What remains unresolved is the place of ‘psychological blow automatism’ or ‘dissociative automatism,’4,13–15 a matter on which there are important differences across international jurisdictions. Such verdicts are rare in England and Wales, with very occasional exceptions. For example, in the case of R. versus T, 1990 (Crim LR 256), T had been raped 3 days before participating in an armed robbery: the Crown Court ruled that the defence of non-insane automatism was available as a consequence of a dissociative state and PTSD, although the jury rejected this defence and convicted her. In the case of R. versus Roach, 2001 (EWCA Crim 3217), the Court of Appeal ruled that ‘automatism of psychogenic type’, secondary to personality disorder and the combination of alcohol and medications, should have been put to the jury. Such cases appear to be more common in Australia, where evidence of dissociation has led to ‘some questionable acquittals’. 14 The Canadian Supreme Court ruled that claims of ‘psychological blow automatism’ required ‘an extremely shocking trigger … to establish that a normal person might have reacted to the trigger by entering an automatistic state …’. Nevertheless, commonplace issues such as ‘a traumatic marriage breakdown’ have been accepted as ‘sane automatism’ in Australia and ‘insane automatism’ in Canada. 14
Bourget et al. 3 Yeo 4 and McSherry 14 have all argued that a lack of volition/control, rather than the level of consciousness, is the critical factor in determining ‘automatism’, with McSherry 14 positing a continuum across volitional, dissociative and automatic behaviours. But there is, surely, a qualitative difference between those disorders in which voluntary action is ‘wholly’ disrupted by a disturbance of consciousness (e.g. post-epileptic confusion, parasomnias, hypoglycaemia) and those in which volition is merely compromised in the absence of any disturbance of consciousness (sudden shock, PTSD, traumatic marital breakdown)?

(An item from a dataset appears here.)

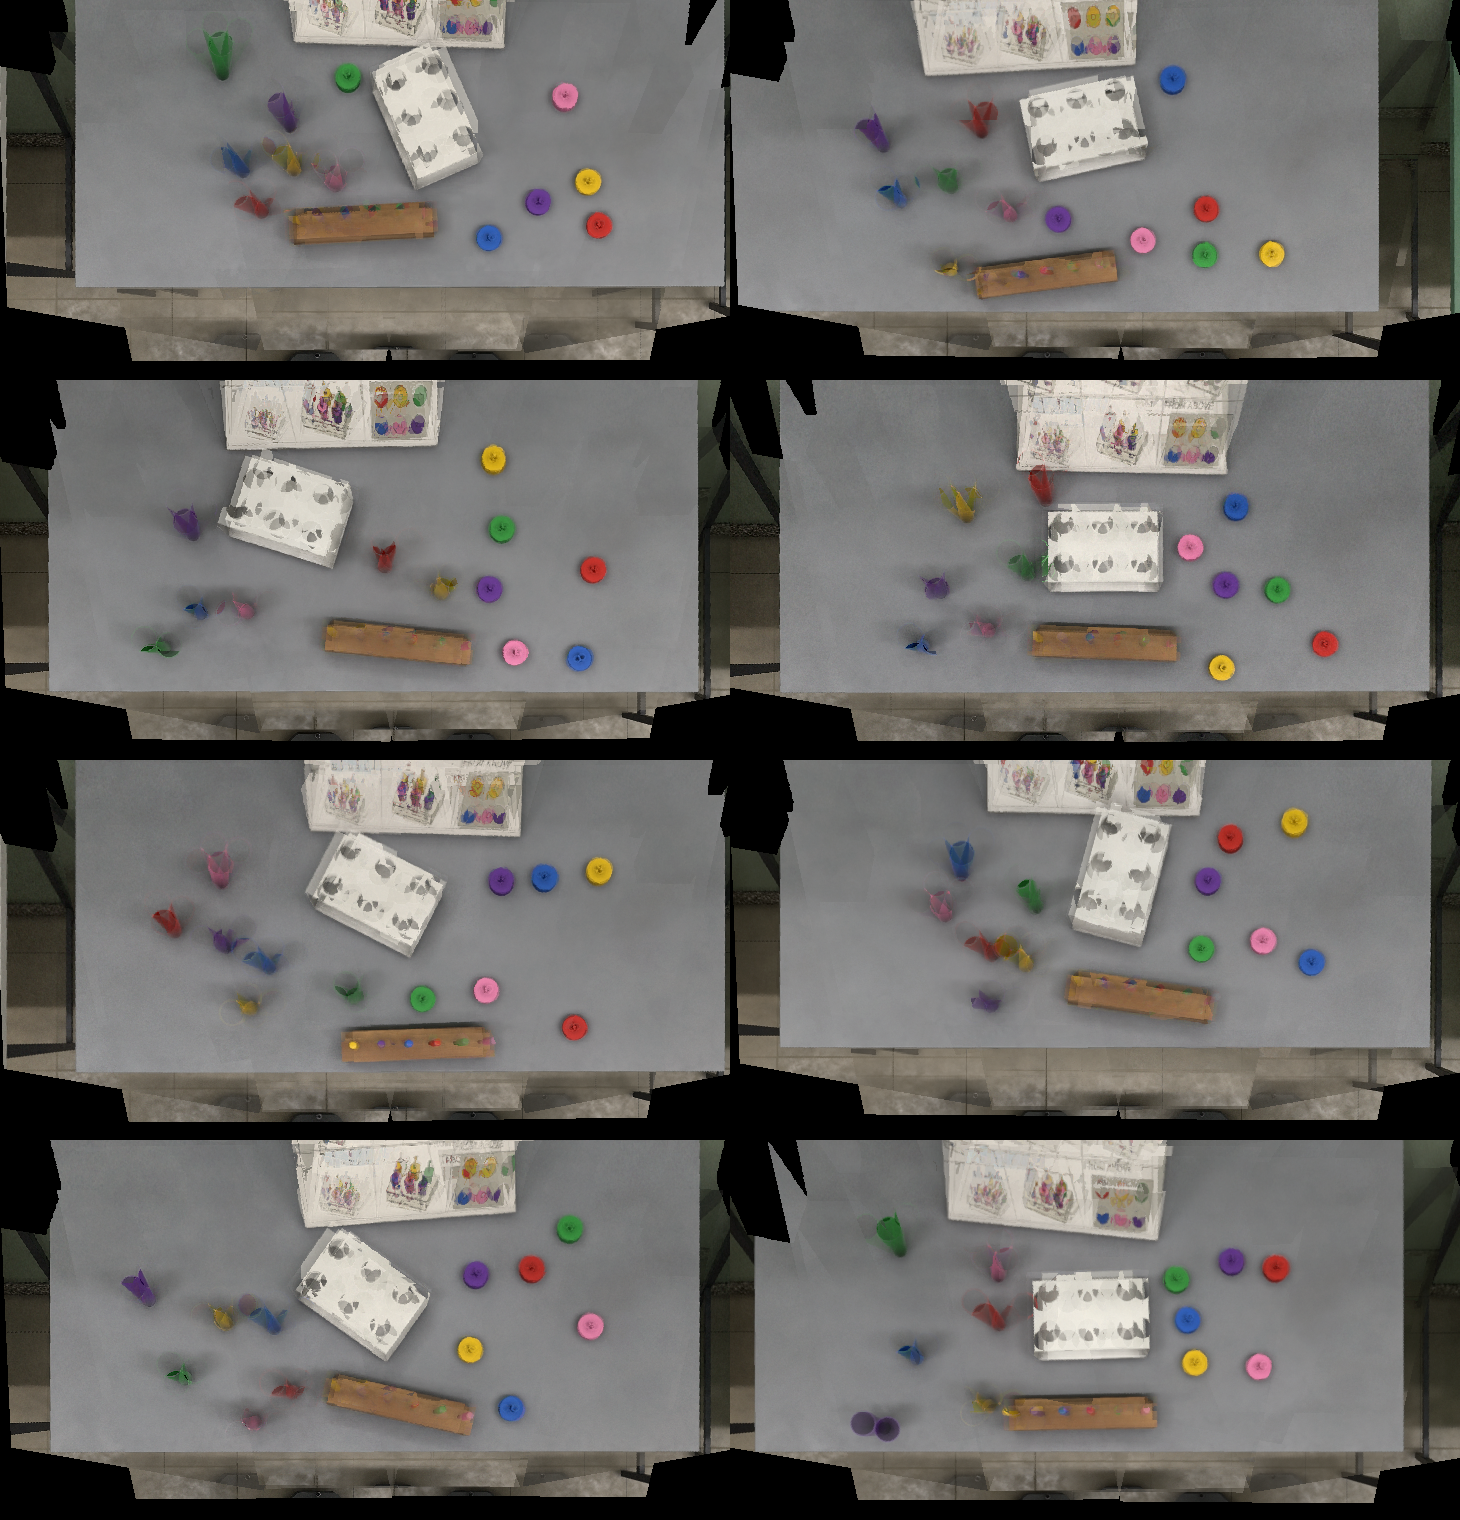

Some of the inconsistencies which have arisen, both within and between different jurisdictions, result from the failure to make this important distinction. The concept of medical ‘automatism’ should be reserved for those cases in which volition is disrupted as a direct result of a disturbance of conscious awareness (in conditions such as epilepsy, parasomnias, hyper- or hypoglycaemia, head injury; compare 5 ). Problems arise because, in many jurisdictions, the notion of ‘diminished responsibility/competency’ is limited to homicide cases. If ‘diminished responsibility’ were to apply to other offences, the temptation to broaden the concept of ‘automatism’ to include psychological shock or ‘blow’ would no longer exist.
Conclusion
This raises the question of whether the proposed Law Commission reforms in England and Wales potentially resolve this issue, or throw out the baby with the bathwater. While good arguments can be made for a separate mental disorder defence, the door is now potentially open for a ‘recognised medical condition’, such as ‘adjustment disorder’ or ‘acute stress reaction’, to be treated in the same way as epilepsy, parasomnia, or hypoglycaemia, which will give rise to endless arguments about whether capacity was ‘wholly lacking’ or merely ‘substantially impaired’. The real problem is with the conglomerate term ‘recognised medical condition’, which avoids any attempt to distinguish between (i) those neurological conditions in which volition is traduced by a disturbance of consciousness and (ii) those psychiatric disorders in which volition is merely compromised in the absence of any disruption of conscious awareness. While giving the impression of deftly bypassing this issue, the proposed reforms may, in fact, compound the difficulties that courts will face.
Footnotes
The author declared no potential conflicts of interest with respect to the research, authorship, and/or publication of this article.
Funding: The author received no financial support for the research, authorship, and/or publication of this article.